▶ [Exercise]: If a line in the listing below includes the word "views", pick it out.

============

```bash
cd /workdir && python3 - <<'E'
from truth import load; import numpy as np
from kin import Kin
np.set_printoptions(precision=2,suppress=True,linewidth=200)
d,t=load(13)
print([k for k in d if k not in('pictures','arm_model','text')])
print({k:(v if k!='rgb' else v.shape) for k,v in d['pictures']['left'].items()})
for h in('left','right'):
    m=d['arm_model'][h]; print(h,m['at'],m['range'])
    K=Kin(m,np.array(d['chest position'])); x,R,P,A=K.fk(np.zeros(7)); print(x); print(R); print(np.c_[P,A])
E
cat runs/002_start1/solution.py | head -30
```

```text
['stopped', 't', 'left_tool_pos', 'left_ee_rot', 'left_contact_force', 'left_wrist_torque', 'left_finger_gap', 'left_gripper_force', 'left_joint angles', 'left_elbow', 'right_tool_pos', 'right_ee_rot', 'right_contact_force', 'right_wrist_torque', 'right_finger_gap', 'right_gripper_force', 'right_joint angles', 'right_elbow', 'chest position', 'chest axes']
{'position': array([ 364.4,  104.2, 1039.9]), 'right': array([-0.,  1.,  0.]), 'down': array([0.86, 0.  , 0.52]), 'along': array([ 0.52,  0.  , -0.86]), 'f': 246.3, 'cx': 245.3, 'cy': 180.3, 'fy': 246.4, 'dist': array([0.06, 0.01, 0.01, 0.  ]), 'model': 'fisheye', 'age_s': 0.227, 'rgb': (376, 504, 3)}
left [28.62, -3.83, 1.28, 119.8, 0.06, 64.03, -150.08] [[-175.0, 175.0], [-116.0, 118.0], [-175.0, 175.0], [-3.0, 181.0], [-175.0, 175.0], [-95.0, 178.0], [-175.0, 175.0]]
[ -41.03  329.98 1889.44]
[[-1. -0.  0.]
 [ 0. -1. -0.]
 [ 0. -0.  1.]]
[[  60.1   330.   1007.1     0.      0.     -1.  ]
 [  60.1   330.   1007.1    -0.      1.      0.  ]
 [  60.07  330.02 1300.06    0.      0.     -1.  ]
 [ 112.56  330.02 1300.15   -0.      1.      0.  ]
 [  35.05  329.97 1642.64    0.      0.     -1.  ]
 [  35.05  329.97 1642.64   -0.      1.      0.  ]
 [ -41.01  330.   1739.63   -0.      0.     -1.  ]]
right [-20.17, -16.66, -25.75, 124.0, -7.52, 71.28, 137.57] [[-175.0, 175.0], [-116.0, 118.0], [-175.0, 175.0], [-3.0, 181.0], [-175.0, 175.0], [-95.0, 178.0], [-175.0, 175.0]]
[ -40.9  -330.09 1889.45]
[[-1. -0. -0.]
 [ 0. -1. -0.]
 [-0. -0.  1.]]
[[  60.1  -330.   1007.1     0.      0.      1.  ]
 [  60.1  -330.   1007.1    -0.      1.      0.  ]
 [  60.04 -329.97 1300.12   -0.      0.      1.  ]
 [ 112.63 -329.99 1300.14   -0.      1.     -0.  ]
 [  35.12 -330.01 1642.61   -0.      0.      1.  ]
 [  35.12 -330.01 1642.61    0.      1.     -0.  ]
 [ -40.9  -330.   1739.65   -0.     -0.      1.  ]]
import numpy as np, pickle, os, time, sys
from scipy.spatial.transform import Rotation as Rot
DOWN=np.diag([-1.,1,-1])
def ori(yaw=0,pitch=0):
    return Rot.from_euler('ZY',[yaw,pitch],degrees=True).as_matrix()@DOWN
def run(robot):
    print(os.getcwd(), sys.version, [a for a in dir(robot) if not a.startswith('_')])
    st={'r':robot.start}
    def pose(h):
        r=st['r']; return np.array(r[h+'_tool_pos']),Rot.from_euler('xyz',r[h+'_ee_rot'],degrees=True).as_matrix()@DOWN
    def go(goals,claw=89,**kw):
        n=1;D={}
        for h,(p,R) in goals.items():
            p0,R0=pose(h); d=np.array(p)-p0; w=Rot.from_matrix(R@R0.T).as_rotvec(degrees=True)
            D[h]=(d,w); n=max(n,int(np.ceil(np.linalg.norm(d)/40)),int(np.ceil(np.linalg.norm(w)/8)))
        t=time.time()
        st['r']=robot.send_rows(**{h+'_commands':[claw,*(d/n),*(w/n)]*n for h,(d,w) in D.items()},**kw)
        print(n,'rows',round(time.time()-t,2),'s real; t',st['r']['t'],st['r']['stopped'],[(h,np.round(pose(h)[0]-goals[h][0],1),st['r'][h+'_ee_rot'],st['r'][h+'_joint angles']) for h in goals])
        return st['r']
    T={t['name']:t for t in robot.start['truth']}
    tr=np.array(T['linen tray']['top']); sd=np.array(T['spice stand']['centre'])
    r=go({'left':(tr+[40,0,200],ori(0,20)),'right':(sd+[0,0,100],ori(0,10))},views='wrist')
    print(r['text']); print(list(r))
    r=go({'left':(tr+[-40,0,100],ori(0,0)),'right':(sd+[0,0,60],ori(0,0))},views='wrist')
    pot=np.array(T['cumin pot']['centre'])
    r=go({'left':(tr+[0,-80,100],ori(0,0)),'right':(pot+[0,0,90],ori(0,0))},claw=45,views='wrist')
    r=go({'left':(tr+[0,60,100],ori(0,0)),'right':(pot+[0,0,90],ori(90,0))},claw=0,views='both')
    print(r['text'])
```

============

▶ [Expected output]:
    r=go({'left':(tr+[40,0,200],ori(0,20)),'right':(sd+[0,0,100],ori(0,10))},views='wrist')
    r=go({'left':(tr+[-40,0,100],ori(0,0)),'right':(sd+[0,0,60],ori(0,0))},views='wrist')
    r=go({'left':(tr+[0,-80,100],ori(0,0)),'right':(pot+[0,0,90],ori(0,0))},claw=45,views='wrist')
    r=go({'left':(tr+[0,60,100],ori(0,0)),'right':(pot+[0,0,90],ori(90,0))},claw=0,views='both')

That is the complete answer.